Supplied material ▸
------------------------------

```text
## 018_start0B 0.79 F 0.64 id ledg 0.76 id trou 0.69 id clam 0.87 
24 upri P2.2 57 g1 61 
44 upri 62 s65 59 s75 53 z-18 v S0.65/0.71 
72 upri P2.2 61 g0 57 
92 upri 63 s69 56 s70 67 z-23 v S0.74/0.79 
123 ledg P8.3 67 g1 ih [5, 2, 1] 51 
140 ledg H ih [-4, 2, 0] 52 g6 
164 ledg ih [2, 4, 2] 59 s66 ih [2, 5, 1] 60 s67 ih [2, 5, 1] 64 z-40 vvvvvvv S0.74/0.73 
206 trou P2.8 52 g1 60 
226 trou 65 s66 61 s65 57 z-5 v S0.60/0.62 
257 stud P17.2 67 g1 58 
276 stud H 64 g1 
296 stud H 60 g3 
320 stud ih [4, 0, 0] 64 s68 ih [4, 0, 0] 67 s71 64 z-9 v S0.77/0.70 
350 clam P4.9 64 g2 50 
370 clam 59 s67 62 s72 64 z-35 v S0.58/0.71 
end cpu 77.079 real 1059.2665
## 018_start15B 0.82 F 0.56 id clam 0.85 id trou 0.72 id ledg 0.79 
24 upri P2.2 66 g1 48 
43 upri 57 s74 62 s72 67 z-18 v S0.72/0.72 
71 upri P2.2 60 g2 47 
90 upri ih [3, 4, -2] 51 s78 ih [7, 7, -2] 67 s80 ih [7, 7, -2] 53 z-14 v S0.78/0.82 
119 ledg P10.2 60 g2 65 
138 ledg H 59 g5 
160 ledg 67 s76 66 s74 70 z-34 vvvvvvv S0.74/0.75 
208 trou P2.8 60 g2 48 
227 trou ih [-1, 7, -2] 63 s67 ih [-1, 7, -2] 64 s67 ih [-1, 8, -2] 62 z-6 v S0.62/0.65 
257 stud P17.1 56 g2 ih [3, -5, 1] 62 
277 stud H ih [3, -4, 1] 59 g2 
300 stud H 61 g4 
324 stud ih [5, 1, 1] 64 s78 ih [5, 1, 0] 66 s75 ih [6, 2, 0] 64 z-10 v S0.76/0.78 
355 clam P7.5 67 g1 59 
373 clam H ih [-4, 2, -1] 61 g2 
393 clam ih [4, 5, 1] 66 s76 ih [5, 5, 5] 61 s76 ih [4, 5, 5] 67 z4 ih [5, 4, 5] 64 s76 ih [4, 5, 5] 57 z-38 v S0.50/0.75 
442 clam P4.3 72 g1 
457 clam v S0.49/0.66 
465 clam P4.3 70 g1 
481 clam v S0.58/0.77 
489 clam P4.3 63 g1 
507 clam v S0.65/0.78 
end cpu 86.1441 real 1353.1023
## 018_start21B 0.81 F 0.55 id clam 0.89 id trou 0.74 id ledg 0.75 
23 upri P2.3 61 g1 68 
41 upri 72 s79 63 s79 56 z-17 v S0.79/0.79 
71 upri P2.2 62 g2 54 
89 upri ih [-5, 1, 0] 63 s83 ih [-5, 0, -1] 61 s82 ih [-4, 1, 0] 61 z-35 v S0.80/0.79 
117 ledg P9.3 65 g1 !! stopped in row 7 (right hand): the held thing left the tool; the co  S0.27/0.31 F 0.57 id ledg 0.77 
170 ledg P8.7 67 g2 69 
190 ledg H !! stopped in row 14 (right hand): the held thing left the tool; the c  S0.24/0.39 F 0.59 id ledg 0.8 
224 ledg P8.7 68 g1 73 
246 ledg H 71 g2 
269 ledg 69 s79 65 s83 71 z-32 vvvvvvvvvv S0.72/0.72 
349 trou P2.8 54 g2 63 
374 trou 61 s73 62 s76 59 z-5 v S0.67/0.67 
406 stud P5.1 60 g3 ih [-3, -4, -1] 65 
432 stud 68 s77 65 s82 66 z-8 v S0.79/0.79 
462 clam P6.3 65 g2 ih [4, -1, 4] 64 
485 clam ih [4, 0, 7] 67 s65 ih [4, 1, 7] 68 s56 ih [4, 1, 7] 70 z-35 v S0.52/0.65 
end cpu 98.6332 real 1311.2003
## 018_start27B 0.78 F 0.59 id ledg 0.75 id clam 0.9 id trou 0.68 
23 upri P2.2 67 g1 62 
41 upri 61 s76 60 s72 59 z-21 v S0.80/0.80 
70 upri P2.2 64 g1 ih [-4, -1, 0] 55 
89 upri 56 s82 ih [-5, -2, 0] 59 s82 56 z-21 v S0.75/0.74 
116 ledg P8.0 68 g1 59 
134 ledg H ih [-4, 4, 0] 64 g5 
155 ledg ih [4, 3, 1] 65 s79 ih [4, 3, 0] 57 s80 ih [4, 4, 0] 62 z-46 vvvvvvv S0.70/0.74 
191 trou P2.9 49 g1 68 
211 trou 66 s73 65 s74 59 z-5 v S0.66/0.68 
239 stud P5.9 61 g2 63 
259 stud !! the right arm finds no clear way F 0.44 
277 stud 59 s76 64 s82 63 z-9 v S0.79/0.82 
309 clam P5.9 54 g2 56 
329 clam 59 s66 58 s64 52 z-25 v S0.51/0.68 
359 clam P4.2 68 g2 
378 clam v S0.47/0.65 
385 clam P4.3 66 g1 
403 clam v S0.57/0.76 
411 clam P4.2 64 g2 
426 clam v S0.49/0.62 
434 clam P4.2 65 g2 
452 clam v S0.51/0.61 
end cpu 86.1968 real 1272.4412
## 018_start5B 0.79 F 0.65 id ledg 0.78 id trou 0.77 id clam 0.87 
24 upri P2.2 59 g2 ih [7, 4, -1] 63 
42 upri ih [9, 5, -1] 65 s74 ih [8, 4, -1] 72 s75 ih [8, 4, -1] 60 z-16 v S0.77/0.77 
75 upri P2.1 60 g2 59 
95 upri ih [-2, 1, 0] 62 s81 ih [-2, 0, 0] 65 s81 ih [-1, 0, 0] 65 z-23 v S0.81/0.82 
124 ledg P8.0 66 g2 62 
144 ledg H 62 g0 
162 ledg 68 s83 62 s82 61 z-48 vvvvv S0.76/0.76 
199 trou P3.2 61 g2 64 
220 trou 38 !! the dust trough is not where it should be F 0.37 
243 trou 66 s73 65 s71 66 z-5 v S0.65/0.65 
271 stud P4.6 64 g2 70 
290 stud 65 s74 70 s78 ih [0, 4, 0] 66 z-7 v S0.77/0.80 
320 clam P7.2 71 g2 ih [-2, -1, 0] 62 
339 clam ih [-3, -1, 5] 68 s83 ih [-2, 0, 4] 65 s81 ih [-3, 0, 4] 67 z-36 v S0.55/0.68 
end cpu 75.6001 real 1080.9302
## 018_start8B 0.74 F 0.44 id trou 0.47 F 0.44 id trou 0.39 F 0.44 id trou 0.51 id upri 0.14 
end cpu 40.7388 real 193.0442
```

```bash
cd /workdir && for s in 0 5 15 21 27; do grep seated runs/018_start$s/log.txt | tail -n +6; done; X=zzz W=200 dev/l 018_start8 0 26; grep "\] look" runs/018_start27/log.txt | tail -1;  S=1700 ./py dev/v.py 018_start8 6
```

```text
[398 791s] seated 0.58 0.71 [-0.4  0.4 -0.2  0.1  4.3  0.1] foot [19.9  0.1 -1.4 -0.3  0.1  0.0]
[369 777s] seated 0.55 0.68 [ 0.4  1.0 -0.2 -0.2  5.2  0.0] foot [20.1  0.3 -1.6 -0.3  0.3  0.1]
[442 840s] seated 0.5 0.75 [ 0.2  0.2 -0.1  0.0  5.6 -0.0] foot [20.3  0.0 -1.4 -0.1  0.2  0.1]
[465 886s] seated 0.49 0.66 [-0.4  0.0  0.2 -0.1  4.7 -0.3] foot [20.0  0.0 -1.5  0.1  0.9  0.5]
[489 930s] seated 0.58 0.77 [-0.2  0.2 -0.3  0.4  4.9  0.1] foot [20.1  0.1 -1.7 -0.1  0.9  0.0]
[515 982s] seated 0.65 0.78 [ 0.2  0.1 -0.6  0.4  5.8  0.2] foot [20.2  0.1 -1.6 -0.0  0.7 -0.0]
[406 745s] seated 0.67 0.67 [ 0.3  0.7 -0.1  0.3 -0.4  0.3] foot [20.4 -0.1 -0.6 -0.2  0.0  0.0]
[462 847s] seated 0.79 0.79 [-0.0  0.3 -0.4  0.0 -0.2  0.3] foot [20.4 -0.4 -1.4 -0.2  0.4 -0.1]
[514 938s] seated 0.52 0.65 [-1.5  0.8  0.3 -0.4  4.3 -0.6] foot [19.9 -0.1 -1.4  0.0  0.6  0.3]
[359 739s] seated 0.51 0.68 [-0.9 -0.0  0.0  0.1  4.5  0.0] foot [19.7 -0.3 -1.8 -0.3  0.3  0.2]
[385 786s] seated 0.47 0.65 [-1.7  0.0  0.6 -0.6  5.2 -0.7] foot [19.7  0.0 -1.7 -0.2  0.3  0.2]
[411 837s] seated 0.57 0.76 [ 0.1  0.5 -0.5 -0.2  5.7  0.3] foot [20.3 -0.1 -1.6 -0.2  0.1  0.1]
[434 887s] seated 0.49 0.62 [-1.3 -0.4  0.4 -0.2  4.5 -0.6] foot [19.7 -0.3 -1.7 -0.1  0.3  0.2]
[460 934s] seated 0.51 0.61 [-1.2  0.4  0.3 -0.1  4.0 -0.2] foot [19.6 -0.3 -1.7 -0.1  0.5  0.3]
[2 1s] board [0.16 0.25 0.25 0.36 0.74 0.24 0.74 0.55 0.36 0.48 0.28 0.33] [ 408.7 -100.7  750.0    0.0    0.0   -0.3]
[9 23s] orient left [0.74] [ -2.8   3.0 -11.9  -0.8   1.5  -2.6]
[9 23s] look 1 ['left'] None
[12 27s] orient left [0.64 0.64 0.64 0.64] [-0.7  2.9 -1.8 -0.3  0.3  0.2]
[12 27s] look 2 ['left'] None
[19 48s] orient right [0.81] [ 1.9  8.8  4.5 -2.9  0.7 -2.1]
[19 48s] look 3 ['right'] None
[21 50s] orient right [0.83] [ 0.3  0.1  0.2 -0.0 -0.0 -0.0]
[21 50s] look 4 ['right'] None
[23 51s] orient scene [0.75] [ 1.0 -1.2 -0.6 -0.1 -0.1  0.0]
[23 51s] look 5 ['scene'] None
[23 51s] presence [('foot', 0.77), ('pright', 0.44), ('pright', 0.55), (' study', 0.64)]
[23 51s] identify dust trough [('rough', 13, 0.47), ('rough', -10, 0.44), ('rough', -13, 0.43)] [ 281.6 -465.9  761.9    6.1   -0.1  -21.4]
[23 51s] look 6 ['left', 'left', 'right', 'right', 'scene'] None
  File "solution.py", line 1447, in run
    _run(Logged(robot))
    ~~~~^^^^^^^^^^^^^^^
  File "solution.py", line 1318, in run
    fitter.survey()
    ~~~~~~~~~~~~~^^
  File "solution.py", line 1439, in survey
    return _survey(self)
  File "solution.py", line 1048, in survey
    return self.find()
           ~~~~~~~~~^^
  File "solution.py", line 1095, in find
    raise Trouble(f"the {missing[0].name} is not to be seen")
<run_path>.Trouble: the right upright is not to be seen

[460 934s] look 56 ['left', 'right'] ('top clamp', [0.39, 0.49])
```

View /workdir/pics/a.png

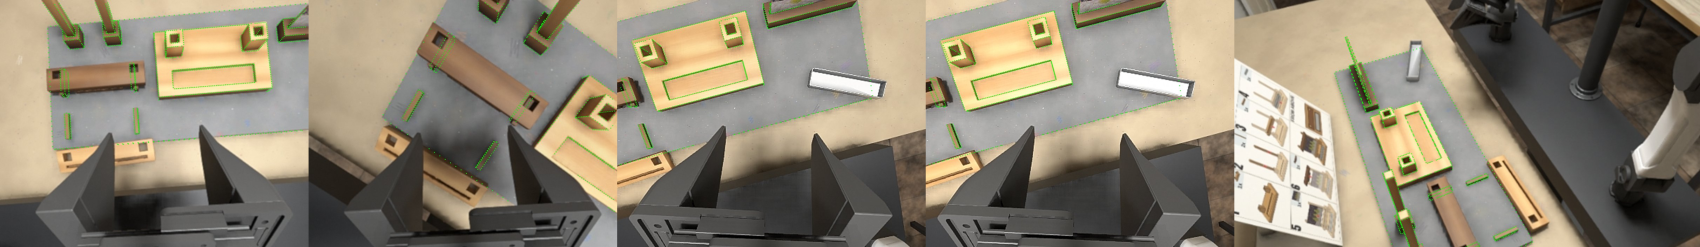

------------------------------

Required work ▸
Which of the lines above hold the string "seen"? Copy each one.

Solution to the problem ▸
    raise Trouble(f"the {missing[0].name} is not to be seen")
<run_path>.Trouble: the right upright is not to be seen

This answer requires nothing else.